Tuesday, August 30, 2011

Guest Post: "Learning to Read" by Kathleen Thomas

 I have loved books and reading (anything) since I was a young child. I loved all kinds of books- babysitters club, goosebumps, a gymnastics series. I even studied English and Creative Writing in College because I was so drawn to literature. I knew that when I had children of my own, I would surround them with the written word.  My son's bookshelf is already full of stories and adventures.  We read to Aiden as often as we can- it's great bonding time and we love watching his little facial expressions. Please enjoy this article on the importance of books and reading.

Kathleen is a  Communications Coordinators for the Atlanta day care facility, a member of the AdvancED® accredited family of Primrose Schools (located in 16 states throughout the U.S.) and part of the network of preschools delivering progressive, early childhood, Balanced Learning® curriculum.

Learning to Read
By: Kathleen Thomas

For decades researchers have proved that being able to read to and having interactive experiences with books are key predictors of a child’s later school success.  Many parents wonder at what point they should start reading with their children.  Interestingly, a love of reading begins early on as infants or, some say, even before birth.   When you begin to read books to your little ones, point to the pictures in the book and talk about them in an exaggerated fashion.  What you say doesn’t necessarily have to match the words in the book – you can personalize the story to make it even more engaging.  

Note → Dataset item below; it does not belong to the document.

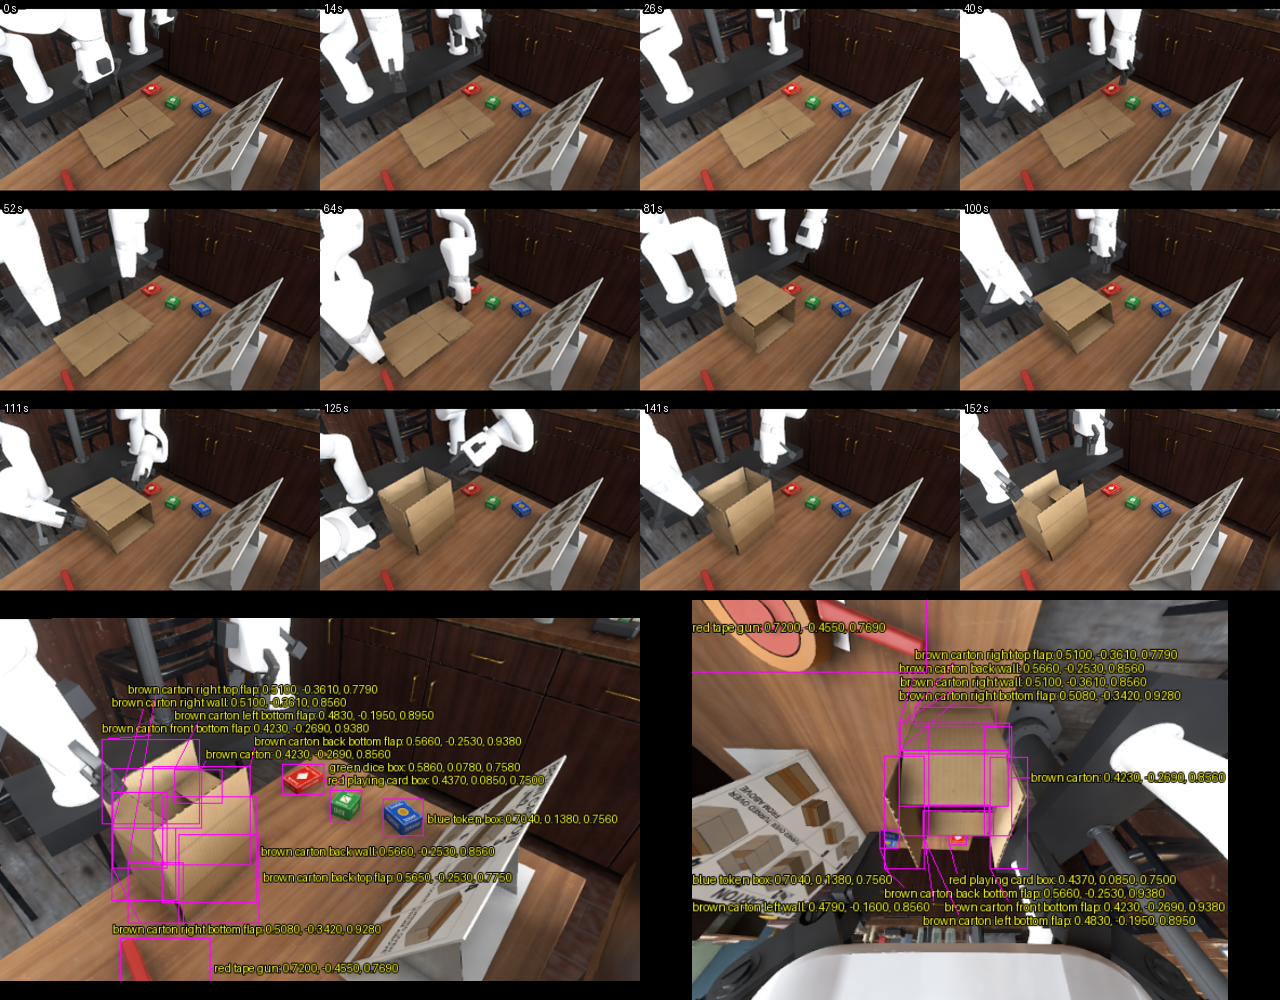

Time is always an issue, but make it a priority to find the time to read together because it will help raise a reader.  Robert Needlman, M.D., author of Dr. Spock’s Baby Basics and member of the Primrose preschools Education Advisory Board, suggests that one of the most important things about nurturing a reader is to read with a child from a very early age.  “There’s no prescription for this, the only prescription is to allow some time each day that you can sit down, connect with your child, and read together.  The main thing is to allow it to occur in a way that’s joyful, that conveys enjoyment to the child – from enjoyment the rest will follow.”

Selecting the right books is a key factor in helping make the time you and your child spend reading a very special time.  Books that really “work” have engaging, distinct illustrations and simple, rhythmic language.  Children particularly enjoy books that are repetitive or ask them to participate and anticipate what comes next.  Another important factor to remember when choosing books for your child is to select ones that you like yourself, because you’ll probably read them in a more animated, connected manner.  Children love to hear the same book read over and over again which is another good reason to make sure the books you choose are ones you won’t easily get tired of.   You will naturally foster an appreciation of literature when your child sees that you also take pleasure from a book. 

Try these tips to help your family create a fun and engaging literacy-rich environment that will help build an early foundation for a successful reader:
  • Ask your child’s teacher for a list of books that relate to what is happening at school; buy or borrow these books from the library and read them together at home
  • Surround children with age-appropriate books on a variety of subjects
  • Read stories to children daily from infancy and encourage them to participate in the story
  • Always keep favorite books in the car for “waiting” periods and long trips
  • Older children, preschool and above, who have been read to will proudly “read” their favorite familiar books aloud.  They will usually retell the story as they turn the pages and point to the illustrations.  Sometimes children will make up entirely different stories to go with the pictures.  This is a significant stage in literacy development because children are demonstrating that they know books are meant to communicate stories.  They are “getting” it.

Children come into the world on a mission to learn how language works, and parents talk and sing with them to support their understanding and their ability to communicate.   Reading books with them is another powerful language support tool that enables children to put together an idea of how stories and written language work.  Cognitive development needs a surrounding supportive relationship to flourish, so go grab a book and begin reading to your child today!

What is your favorite child's book? What books did/do your children like?